Zusammenfassend gesagt sind somit im vorliegenden - derzeit nicht entscheidungsreifen - Fall die tatbestandsmäßigen Voraussetzungen für eine Bescheidaufhebung gemäß § 278 Abs. 1 BAO erfüllt und sprechen auch Zweckmäßigkeitserwägungen (§ 20 BAO) für eine derartige Vorgangsweise. Der angefochtene Bescheid war deshalb unter Zurückverweisung der Sache an die Abgabenbehörde aufzuheben, weil die noch durchzuführenden Ermittlungen einen anders lautenden Bescheid nach sich ziehen können. Im Hinblick auf den Umfang der vorzunehmenden Verfahrensergänzungen (nicht bloß ergänzende Ermittlungen zur Klärung des Sachverhaltes) war der Aufhebung der Vorrang vor der Fortsetzung der Ermittlungen vor dem Bundesfinanzgericht zu geben, wobei das Finanzamt unter voller Mitwirkungsverpflichtung des Bf. die bislang unterbliebenen o.a. Sachverhaltsfeststellungen erst zu treffen haben wird.

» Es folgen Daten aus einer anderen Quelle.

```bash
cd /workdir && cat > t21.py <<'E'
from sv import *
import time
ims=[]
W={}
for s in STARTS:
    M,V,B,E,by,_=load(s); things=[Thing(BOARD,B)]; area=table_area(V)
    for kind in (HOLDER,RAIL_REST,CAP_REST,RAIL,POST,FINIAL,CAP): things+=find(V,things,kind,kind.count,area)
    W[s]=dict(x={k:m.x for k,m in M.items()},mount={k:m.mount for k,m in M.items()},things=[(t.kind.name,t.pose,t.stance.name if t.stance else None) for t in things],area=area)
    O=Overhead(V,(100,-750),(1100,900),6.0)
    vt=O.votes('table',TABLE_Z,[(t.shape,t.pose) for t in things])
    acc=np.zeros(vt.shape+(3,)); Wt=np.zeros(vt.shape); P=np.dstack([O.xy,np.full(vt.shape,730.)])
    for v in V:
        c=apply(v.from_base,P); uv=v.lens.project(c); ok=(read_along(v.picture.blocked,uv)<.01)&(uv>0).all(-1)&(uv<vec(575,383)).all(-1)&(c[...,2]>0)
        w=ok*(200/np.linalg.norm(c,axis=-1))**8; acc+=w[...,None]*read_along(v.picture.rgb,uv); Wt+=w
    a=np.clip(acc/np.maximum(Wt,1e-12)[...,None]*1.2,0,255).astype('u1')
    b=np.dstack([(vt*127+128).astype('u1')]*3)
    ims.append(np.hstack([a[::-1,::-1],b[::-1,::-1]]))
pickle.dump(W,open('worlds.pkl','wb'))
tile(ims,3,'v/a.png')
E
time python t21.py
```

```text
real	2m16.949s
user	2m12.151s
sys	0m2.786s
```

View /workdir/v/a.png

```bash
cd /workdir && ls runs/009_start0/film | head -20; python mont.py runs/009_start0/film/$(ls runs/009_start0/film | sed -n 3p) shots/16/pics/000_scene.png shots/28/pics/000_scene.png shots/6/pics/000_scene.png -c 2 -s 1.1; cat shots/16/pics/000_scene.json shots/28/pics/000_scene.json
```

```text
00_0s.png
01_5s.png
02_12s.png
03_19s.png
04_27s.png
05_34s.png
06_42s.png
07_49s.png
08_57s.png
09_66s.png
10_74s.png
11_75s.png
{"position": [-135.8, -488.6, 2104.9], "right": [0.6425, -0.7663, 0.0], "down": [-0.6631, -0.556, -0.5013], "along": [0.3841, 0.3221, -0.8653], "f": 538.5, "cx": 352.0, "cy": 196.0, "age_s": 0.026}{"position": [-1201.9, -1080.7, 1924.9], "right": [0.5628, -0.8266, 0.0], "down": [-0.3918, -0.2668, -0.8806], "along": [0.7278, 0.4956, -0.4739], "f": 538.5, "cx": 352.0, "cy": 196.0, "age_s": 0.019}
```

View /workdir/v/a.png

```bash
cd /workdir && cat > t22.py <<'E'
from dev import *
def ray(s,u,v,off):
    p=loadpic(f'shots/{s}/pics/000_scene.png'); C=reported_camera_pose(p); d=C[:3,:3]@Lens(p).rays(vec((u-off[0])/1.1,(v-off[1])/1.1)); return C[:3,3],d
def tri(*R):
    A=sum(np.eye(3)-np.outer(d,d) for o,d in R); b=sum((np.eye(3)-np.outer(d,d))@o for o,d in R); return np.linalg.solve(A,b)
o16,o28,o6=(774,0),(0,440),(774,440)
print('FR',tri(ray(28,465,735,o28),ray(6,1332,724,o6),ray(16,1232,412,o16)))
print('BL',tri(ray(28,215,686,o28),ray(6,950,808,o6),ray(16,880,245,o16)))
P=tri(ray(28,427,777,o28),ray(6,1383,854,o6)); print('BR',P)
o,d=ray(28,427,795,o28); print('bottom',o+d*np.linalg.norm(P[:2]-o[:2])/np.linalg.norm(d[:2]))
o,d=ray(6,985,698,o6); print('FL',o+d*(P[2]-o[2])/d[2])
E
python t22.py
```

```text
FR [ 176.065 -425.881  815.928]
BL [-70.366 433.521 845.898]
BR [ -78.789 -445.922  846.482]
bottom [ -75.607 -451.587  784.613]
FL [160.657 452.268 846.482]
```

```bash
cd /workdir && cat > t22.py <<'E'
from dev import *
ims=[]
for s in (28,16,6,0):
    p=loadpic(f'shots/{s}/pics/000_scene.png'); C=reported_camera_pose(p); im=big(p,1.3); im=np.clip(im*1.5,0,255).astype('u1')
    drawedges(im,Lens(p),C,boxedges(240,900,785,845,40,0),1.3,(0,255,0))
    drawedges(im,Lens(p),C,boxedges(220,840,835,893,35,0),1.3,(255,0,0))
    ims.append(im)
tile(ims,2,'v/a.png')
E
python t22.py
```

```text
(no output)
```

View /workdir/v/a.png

Im Übrigen bestehen gegen eine derartige Vorgangsweise auch von Seiten des Finanzamtes und des Bf. offenbar keine Bedenken (vgl. Mitteilung des Finanzamtes vom 10. Dezember 2014; Vorhalt des Bundesfinanzgerichts an den Bf. vom 11. Dezember 2014).

 

Gegen diese Entscheidung ist gemäß Art. 133 Abs. 4 B-VG eine Revision nicht zulässig, da sie nicht von der Lösung einer Rechtsfrage abhängt, der grundsätzliche Bedeutung (insbes. Abweichen des Erkenntnisses von der Rechtsprechung des Verwaltungsgerichtshofes, Fehlen einer solchen Rechtsprechung, uneinheitliche Beantwortung der zu lösenden Rechtsfrage in der bisherigen Rechtsprechung des Verwaltungsgerichtshofes) zukommt.